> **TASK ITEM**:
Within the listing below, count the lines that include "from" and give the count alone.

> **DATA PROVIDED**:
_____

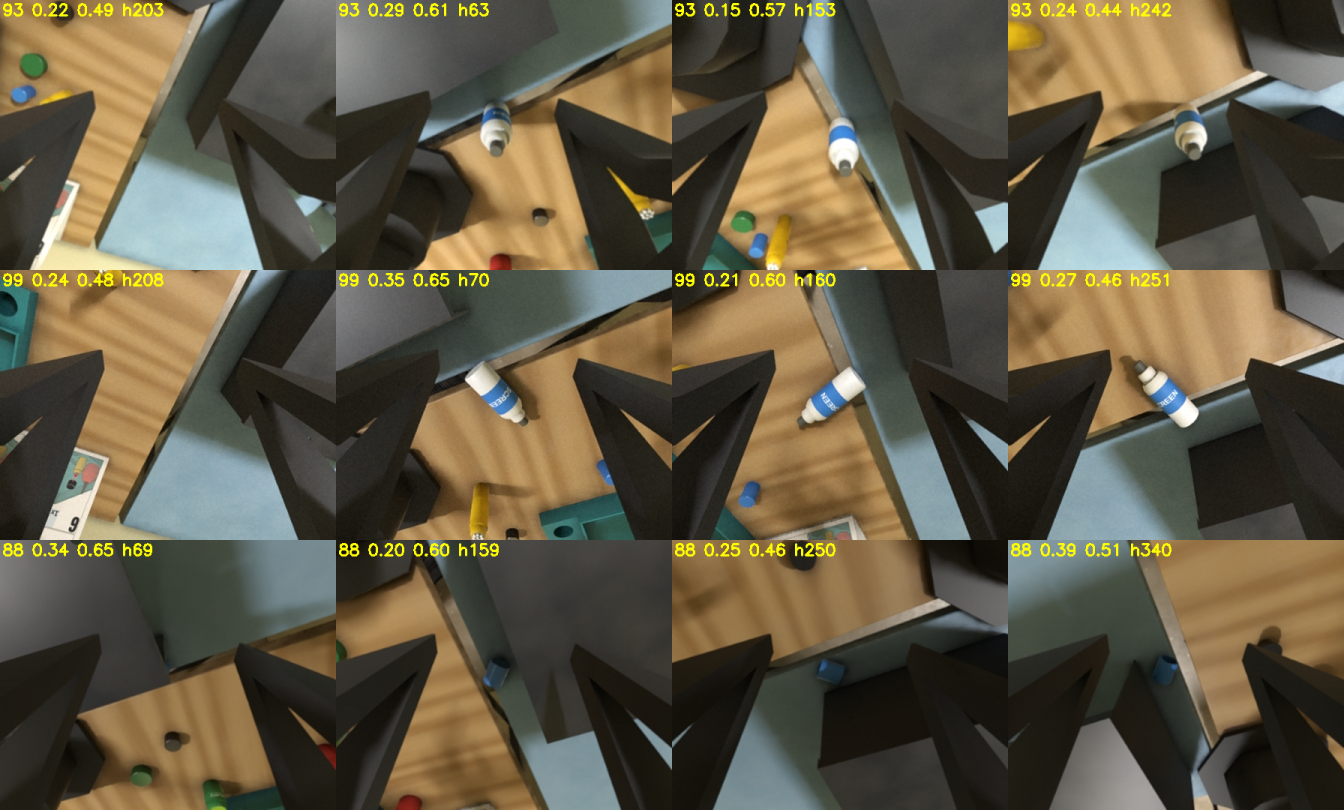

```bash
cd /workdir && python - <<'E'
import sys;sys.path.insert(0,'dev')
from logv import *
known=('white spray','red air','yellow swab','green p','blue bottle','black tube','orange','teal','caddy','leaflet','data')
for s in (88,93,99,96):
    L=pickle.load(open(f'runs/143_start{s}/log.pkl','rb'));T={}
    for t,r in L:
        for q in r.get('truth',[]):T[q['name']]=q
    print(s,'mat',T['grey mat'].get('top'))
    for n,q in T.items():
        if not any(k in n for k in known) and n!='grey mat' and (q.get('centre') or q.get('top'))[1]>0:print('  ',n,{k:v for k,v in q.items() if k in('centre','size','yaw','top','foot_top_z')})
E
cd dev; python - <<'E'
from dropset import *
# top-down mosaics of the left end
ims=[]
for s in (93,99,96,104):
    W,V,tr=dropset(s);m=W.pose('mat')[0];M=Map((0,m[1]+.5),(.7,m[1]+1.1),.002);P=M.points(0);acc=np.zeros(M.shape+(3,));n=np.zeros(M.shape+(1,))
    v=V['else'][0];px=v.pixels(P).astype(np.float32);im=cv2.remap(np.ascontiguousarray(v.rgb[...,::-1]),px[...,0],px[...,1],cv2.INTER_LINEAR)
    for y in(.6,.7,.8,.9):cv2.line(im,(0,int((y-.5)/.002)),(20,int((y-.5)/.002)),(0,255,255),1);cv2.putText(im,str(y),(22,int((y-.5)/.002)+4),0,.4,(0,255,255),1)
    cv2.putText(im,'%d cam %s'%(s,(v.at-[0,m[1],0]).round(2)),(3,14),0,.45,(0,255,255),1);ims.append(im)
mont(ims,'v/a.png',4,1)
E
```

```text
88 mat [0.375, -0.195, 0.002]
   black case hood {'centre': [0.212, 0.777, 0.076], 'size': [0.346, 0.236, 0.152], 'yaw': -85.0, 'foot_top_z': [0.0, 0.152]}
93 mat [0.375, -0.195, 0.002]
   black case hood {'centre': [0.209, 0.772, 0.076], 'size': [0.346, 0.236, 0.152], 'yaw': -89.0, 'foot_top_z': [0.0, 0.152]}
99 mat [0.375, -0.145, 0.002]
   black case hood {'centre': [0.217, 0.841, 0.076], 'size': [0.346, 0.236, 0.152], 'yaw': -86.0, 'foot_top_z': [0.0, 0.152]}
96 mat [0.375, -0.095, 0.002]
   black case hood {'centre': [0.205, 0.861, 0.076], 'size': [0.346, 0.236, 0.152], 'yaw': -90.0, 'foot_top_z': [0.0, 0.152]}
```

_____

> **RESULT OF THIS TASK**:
2